Long-range effects and functional consequences of stabilizing mutations in the ankyrin repeat domain of IκBα

Protein domains containing three or more ankyrin repeats (ARs) are ubiquitous in all phyla. Sequence alignments previously identified certain conserved positions, which have been shown to stabilize AR domains and promote their folding. Consensus mutations [Y254L/T257A (YLTA) and C186P/A220P (CPAP)] stabilize the naturally occuring AR domain of human IκBα to denaturation; however, only the YLTA mutations stabilize the protein to proteasomal degradation. We present results from NMR experiments designed to probe the roles of these consensus mutations in IκBα. According to residual dipolar coupling analysis, the gross structures of the AR domains of both mutants appear to be similar to the wild type (WT). Comparison of chemical shifts of mutant and WT proteins reveals that the YLTA and CPAP consensus mutations cause unexpected long-range effects throughout the AR domains. Backbone dynamics experiments reveal that the YLTA mutations in the sixth AR order the C-terminal PEST sequence on the picosecond-to-nanosecond timescale, compared to either the WT or the CPAP mutant IκBαs. This property is likely the mechanism by which the half-life of YLTA IκBα is extended in vivo.
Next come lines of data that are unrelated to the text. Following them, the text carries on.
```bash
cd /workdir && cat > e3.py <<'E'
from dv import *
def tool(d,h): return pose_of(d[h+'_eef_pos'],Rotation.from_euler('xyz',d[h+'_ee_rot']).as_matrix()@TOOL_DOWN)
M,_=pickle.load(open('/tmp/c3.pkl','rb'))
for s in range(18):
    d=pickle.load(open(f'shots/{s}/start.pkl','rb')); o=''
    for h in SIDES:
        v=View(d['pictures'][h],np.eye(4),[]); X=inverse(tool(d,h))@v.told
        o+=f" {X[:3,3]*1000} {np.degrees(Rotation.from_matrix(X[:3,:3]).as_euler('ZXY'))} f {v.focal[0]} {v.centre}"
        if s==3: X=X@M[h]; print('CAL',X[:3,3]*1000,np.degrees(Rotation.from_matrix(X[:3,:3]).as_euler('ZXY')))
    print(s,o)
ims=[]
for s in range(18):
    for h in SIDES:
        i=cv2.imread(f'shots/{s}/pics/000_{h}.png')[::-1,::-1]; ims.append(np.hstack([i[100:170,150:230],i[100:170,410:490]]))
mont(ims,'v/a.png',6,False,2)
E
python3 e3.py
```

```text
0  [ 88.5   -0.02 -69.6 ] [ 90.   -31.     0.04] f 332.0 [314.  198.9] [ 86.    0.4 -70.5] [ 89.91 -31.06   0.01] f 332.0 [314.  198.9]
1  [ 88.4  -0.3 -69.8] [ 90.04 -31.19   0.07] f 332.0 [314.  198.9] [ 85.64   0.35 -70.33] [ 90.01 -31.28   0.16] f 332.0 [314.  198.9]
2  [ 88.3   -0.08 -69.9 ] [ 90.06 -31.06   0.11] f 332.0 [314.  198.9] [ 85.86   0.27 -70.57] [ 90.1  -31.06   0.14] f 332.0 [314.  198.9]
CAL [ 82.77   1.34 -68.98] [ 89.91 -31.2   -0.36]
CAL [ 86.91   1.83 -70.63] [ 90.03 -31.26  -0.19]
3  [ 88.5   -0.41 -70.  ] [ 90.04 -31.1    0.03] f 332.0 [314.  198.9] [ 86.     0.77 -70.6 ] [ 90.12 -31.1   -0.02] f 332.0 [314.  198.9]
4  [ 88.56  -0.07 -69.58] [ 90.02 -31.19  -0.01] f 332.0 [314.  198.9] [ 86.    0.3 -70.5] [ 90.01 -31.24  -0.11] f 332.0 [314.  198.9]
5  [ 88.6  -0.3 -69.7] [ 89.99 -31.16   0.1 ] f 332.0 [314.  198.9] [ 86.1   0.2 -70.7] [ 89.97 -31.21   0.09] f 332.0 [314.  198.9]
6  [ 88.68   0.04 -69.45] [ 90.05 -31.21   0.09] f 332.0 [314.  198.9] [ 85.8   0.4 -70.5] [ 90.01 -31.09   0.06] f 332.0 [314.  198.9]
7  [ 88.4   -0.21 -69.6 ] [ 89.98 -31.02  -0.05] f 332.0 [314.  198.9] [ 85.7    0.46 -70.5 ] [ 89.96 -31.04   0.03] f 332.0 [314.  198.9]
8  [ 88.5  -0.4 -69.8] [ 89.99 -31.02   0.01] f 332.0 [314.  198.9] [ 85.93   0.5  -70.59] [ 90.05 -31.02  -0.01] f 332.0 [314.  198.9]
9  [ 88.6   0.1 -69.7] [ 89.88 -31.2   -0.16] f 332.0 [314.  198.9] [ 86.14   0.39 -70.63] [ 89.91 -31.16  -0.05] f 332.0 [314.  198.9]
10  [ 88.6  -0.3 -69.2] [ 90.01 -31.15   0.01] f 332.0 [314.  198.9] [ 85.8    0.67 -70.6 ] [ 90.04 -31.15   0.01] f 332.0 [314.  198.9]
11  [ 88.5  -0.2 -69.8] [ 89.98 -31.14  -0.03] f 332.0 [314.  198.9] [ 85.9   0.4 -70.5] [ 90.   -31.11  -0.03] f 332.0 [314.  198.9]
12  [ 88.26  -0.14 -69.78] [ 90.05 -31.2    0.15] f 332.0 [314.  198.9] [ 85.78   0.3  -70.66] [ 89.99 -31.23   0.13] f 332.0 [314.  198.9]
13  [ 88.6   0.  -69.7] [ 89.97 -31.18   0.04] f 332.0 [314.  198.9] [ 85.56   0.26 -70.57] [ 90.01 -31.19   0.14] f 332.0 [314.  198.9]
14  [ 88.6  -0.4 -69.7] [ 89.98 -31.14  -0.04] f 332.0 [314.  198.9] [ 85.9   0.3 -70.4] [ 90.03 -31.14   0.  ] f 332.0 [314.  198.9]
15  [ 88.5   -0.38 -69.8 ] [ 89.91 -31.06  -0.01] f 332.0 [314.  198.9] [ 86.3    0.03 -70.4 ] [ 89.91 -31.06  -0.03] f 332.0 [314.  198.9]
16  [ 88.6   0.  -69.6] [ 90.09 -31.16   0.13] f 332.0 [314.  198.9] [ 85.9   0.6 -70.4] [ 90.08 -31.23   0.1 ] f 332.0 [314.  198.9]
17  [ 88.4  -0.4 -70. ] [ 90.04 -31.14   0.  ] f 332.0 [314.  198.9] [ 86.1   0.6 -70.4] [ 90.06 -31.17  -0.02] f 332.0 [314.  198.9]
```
Discrete kinetic models from funneled energy landscape simulations

A general method for facilitating the interpretation of computer simulations of protein folding with minimally frustrated energy landscapes is detailed and applied to a designed ankyrin repeat protein (4ANK). In the method, groups of residues are assigned to foldons and these foldons are used to map the conformational space of the protein onto a set of discrete macrobasins. The free energies of the individual macrobasins are then calculated, informing practical kinetic analysis. Two simple assumptions about the universality of the rate for downhill transitions between macrobasins and the natural local connectivity between macrobasins lead to a scheme for predicting overall folding and unfolding rates, generating chevron plots under varying thermodynamic conditions, and inferring dominant kinetic folding pathways. To illustrate the approach, free energies of macrobasins were calculated from biased simulations of a non-additive structure-based model using two structurally motivated foldon definitions at the full and half ankyrin repeat resolutions. The calculated chevrons have features consistent with those measured in stopped flow chemical denaturation experiments. The dominant inferred folding pathway has an “inside-out”, nucleation-propagation like character.

Equilibrium and kinetic studies of protein cooperativity using urea-induced folding/unfolding of a Ubq-UIM fusion protein

Understanding the origins of cooperativity in proteins remains an important topic in protein folding. This study describes experimental folding/unfolding equilibrium and kinetic studies of the engineered protein Ubq-UIM, consisting of ubiquitin (Ubq) fused to the sequence of the ubiquitin interacting motif (UIM) via a short linker. Urea-induced folding/unfolding profiles of Ubq-UIM were monitored by far-UV circular dichroism and fluorescence spectroscopies and compared to those of the isolated Ubq domain. It was found that the equilibrium data for Ubq-UIM is inconsistent with a two-state model. Analysis of the kinetics of folding shows similarity in the folding transition state ensemble between Ubq and Ubq-UIM, suggesting that formation of Ubq domain is independent of UIM. The major contribution to the stabilization of Ubq-UIM, relative to Ubq, was found to be in the rates of unfolding. Moreover, it was found that the kinetic m-values for Ubq-UIM unfolding, monitored by different probes (far-UV circular dichroism and fluorescence spectroscopies), are different; thereby, further supporting deviations from a two-state behavior. A thermodynamic linkage model that involves four states was found to be applicable to the urea-induced unfolding of Ubq-UIM, which is in agreement with the previous temperature-induced unfolding study. The applicability of the model was further supported by site-directed variants of Ubq-UIM that have altered stabilities of Ubq/UIM interface and/or stabilities of individual Ubq- and UIM-domains. All variants show increased cooperativity and one variant, E43N_Ubq-UIM, appears to behave very close to an equilibrium two-state.